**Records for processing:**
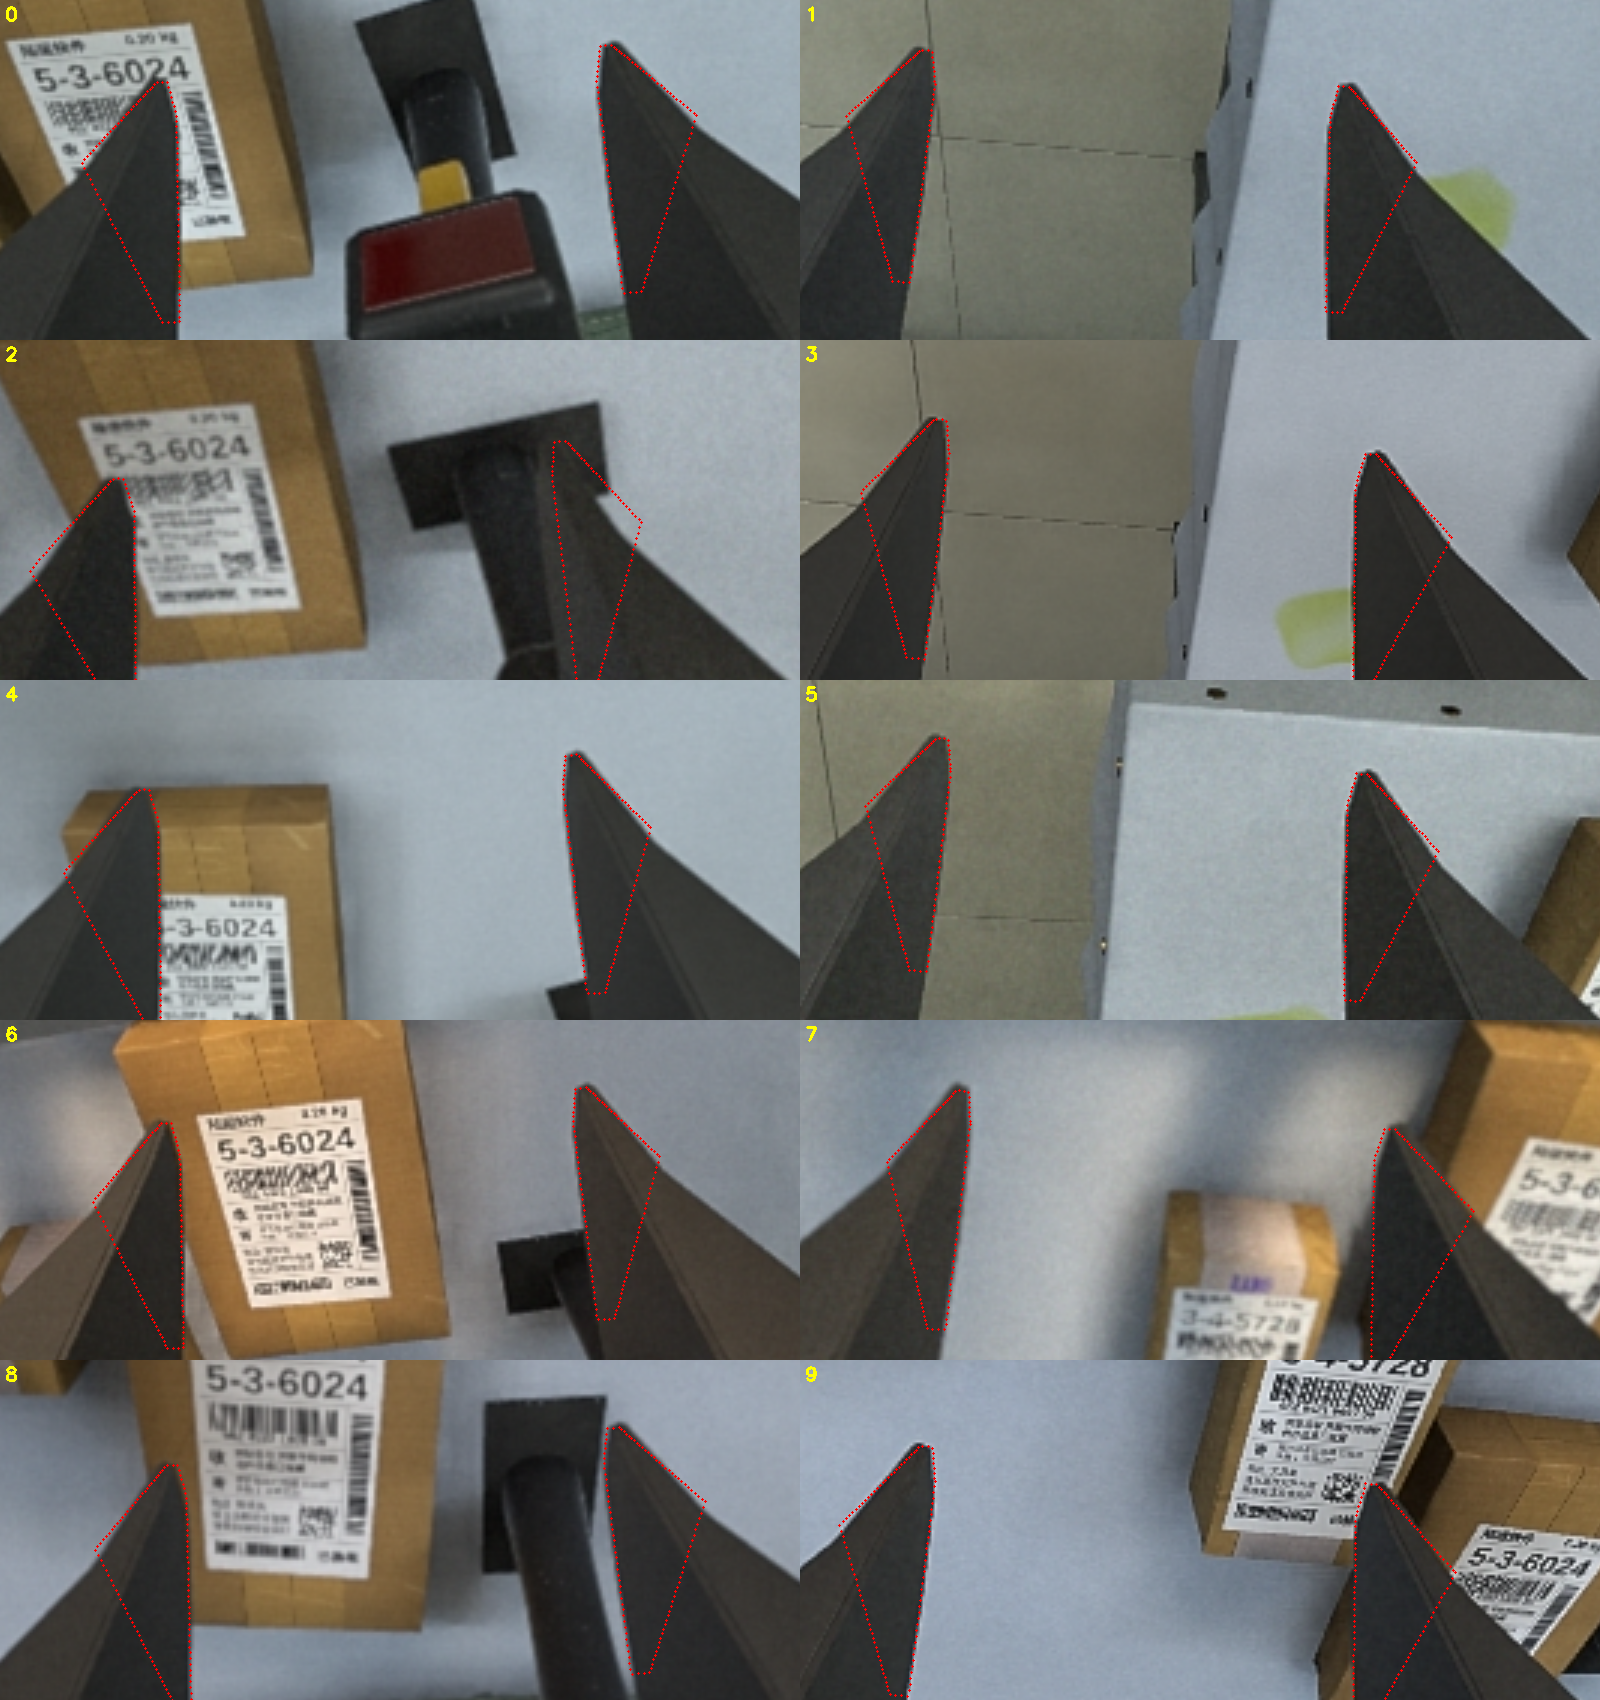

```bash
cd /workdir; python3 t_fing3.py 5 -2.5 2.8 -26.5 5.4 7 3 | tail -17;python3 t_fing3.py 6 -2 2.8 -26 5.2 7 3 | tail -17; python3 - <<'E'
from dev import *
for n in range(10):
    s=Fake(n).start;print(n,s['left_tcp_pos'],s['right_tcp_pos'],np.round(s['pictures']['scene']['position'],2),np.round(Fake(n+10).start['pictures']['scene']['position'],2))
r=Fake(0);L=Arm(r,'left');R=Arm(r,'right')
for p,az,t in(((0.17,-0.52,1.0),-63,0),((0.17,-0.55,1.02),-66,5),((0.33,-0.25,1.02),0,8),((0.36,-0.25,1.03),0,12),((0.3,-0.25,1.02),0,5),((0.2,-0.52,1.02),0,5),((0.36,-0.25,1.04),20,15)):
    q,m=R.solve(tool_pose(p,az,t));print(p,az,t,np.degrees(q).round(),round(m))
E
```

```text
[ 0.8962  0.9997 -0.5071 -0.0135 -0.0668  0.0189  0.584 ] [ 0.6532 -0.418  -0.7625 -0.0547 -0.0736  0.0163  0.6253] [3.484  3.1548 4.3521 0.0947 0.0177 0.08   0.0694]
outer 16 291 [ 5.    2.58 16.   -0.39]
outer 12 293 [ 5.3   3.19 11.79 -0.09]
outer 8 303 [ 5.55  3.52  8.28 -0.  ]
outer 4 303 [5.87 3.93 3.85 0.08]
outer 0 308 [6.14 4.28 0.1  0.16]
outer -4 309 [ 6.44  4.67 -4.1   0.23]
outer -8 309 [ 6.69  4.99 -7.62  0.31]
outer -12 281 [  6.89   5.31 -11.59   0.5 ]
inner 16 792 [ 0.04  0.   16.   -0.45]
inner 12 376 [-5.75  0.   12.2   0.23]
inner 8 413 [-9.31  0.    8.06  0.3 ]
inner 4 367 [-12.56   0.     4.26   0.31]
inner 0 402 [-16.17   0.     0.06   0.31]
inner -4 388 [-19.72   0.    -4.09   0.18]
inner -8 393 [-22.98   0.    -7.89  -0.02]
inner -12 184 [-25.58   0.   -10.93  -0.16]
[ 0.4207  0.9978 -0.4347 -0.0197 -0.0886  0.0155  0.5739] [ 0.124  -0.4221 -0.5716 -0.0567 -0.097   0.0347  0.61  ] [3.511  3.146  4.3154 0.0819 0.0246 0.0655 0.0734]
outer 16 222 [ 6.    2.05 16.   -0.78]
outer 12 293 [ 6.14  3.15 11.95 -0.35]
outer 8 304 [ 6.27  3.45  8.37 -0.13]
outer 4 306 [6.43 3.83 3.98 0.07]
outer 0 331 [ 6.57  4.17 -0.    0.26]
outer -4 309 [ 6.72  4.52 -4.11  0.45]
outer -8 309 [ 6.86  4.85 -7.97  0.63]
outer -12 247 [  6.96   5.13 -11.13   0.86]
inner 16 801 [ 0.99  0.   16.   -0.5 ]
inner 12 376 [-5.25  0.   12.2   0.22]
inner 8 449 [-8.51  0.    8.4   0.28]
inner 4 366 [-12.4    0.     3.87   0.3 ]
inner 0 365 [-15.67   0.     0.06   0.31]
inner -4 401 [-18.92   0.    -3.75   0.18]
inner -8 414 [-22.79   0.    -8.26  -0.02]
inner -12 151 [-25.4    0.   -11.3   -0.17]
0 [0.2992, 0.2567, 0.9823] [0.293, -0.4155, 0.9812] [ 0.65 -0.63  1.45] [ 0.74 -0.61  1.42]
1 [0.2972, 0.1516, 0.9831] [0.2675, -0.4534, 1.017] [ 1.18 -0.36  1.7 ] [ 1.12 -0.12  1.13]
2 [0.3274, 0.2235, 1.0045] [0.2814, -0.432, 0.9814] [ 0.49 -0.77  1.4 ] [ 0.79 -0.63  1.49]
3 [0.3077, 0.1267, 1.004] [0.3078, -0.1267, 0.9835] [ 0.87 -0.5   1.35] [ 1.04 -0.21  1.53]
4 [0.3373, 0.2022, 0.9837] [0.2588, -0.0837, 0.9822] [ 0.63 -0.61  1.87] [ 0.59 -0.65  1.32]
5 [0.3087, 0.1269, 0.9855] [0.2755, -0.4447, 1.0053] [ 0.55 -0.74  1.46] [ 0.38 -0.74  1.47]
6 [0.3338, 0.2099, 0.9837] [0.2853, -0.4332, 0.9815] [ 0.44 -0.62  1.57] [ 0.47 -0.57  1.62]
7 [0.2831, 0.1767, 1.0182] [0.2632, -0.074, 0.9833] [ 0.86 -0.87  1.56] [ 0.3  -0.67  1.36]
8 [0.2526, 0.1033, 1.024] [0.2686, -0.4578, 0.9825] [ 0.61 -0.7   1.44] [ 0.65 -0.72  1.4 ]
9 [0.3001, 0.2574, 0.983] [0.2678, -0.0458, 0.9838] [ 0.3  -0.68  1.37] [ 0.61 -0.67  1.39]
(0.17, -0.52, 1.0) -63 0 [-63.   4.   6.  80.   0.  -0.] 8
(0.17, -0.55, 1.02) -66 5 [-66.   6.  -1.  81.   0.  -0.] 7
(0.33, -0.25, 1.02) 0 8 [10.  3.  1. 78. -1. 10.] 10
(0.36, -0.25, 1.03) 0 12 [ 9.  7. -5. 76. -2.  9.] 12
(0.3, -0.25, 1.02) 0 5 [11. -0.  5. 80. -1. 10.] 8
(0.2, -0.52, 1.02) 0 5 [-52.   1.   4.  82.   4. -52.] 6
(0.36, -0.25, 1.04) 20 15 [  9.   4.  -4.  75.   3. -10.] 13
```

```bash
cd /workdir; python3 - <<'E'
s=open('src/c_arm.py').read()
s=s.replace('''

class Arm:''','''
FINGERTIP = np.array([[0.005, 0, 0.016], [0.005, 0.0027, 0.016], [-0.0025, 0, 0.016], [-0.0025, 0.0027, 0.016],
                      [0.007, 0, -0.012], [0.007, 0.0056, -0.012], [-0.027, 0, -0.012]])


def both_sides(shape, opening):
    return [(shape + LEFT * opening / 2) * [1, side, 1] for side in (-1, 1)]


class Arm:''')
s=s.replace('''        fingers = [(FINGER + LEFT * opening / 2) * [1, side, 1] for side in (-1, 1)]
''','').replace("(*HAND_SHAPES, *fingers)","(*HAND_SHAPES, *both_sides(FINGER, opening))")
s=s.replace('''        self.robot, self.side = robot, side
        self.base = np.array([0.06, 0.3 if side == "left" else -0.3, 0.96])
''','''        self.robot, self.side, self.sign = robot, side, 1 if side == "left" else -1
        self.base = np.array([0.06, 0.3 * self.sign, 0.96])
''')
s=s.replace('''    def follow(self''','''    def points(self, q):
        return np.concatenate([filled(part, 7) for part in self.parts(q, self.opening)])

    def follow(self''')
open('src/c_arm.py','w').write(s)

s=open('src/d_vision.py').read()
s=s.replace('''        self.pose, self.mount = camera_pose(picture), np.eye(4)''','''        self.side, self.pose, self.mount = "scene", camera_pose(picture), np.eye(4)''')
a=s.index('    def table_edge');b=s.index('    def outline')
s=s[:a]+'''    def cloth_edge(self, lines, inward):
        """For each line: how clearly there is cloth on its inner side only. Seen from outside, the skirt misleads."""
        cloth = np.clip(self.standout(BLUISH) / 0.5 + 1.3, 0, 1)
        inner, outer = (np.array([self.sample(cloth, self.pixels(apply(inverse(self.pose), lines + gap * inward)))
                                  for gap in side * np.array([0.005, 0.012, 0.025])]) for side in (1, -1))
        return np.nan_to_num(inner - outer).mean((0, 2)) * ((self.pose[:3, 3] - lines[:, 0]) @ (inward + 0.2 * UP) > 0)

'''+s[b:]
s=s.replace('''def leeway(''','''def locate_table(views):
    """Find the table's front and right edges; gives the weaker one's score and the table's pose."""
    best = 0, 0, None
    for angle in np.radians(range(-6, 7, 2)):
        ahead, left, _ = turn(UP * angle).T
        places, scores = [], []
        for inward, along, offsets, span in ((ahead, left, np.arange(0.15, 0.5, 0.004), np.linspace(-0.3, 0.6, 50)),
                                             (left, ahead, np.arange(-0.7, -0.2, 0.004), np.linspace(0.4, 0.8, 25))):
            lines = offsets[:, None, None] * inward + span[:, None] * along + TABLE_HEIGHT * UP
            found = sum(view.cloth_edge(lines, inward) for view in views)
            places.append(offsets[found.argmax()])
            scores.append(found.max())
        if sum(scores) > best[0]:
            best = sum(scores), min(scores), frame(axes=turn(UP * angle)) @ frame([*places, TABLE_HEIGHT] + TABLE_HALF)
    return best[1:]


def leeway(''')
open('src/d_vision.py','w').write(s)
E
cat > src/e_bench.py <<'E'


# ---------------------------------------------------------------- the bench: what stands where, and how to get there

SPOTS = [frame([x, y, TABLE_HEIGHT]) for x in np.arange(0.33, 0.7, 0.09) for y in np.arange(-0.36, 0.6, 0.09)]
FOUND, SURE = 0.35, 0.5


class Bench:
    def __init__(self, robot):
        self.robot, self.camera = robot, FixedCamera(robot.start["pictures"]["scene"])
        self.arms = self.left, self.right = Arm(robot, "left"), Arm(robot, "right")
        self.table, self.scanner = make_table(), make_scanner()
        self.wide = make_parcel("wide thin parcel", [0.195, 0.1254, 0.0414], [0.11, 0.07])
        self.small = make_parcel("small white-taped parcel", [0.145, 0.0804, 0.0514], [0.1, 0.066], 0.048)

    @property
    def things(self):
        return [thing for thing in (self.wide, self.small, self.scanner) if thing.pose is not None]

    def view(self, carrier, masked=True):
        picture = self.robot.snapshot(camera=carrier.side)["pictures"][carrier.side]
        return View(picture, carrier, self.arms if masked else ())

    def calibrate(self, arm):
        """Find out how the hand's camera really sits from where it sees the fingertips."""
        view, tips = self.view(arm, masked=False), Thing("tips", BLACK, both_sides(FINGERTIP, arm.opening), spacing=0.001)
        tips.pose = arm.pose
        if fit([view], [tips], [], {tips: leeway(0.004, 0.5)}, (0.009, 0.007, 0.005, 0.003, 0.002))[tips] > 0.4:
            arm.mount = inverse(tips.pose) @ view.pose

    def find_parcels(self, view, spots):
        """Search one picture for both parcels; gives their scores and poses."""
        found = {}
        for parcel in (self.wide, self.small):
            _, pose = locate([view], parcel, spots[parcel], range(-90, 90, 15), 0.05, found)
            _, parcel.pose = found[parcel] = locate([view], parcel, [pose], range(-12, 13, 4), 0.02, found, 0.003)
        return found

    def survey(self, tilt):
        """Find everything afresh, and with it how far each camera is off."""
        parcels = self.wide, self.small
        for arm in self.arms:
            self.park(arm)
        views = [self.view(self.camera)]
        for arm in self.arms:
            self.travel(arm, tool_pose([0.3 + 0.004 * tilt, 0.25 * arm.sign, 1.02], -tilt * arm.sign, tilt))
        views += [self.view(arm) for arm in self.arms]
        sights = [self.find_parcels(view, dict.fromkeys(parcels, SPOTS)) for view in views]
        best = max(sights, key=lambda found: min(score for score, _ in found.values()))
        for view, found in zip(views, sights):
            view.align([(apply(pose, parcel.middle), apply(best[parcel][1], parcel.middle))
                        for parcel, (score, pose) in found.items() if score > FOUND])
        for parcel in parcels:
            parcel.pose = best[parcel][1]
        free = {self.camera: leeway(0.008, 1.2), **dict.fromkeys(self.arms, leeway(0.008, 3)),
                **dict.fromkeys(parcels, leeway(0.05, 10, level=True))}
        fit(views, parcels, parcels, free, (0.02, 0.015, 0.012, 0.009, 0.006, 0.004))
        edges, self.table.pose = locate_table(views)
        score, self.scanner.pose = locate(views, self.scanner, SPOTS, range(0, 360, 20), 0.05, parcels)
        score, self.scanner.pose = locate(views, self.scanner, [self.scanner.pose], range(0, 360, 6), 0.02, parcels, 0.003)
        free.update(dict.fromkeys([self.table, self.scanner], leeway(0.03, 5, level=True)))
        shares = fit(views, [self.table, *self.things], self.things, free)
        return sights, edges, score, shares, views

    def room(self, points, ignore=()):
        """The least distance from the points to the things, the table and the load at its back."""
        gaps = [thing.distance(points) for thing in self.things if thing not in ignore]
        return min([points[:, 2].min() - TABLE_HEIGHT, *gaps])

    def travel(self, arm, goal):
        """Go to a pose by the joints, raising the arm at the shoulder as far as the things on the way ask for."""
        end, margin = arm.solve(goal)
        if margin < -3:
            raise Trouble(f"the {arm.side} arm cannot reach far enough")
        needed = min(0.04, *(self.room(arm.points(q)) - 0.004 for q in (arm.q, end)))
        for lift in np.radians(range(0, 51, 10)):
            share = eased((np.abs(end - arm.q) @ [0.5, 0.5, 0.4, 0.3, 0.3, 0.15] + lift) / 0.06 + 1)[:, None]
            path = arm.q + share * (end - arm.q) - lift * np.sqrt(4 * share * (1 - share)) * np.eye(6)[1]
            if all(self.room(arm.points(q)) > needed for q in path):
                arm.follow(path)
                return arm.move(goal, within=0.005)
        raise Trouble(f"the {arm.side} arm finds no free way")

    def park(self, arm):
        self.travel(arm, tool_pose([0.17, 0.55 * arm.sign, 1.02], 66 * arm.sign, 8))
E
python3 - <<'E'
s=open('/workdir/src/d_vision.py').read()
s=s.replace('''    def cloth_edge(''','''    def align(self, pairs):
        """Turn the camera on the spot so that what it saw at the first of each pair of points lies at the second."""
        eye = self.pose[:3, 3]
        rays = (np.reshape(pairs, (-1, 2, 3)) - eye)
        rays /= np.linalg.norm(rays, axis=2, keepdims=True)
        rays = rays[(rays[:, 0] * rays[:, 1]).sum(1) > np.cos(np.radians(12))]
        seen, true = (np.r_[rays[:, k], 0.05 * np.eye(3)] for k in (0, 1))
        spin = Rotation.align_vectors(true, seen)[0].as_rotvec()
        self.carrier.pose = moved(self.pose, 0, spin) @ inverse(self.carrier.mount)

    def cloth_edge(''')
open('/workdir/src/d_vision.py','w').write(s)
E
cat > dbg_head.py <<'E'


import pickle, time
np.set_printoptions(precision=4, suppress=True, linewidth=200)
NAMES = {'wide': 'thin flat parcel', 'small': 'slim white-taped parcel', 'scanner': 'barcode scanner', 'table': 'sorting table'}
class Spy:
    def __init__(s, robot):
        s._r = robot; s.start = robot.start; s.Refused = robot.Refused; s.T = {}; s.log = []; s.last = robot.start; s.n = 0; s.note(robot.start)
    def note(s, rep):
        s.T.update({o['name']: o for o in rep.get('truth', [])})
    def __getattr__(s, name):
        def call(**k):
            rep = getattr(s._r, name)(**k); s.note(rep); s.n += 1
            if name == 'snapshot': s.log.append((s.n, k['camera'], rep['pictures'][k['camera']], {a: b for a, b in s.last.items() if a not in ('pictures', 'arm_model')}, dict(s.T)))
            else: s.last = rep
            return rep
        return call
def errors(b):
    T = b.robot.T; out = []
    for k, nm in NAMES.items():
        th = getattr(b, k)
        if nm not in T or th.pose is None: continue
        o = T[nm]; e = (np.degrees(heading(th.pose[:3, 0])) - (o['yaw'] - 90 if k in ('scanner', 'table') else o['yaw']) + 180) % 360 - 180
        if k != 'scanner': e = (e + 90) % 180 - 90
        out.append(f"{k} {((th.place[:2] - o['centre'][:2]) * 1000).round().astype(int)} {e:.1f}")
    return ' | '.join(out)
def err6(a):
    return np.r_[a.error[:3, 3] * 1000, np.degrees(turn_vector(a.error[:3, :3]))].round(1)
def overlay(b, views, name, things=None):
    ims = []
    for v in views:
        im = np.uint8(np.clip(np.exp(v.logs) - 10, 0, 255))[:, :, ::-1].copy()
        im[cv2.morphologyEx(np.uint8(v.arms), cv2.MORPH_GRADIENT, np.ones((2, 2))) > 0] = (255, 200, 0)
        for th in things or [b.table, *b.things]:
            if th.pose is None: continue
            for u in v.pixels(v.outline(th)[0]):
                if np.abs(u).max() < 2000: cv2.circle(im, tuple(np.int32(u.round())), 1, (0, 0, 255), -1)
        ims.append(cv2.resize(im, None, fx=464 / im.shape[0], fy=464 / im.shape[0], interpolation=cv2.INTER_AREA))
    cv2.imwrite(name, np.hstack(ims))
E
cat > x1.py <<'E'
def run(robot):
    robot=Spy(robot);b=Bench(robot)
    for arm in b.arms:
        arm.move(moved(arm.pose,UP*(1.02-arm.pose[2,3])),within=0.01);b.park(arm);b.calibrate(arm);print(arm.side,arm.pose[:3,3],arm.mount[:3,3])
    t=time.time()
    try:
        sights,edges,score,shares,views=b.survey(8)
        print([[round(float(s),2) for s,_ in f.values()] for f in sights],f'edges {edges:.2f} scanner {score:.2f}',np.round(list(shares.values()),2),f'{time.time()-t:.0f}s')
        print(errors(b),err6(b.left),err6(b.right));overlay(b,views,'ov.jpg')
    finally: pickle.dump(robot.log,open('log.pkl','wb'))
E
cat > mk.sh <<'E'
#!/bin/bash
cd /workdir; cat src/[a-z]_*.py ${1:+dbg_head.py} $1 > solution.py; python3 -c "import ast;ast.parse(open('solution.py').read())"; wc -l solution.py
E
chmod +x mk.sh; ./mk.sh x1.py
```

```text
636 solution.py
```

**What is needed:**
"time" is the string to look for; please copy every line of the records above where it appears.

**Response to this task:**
import pickle, time
    t=time.time()
        print([[round(float(s),2) for s,_ in f.values()] for f in sights],f'edges {edges:.2f} scanner {score:.2f}',np.round(list(shares.values()),2),f'{time.time()-t:.0f}s')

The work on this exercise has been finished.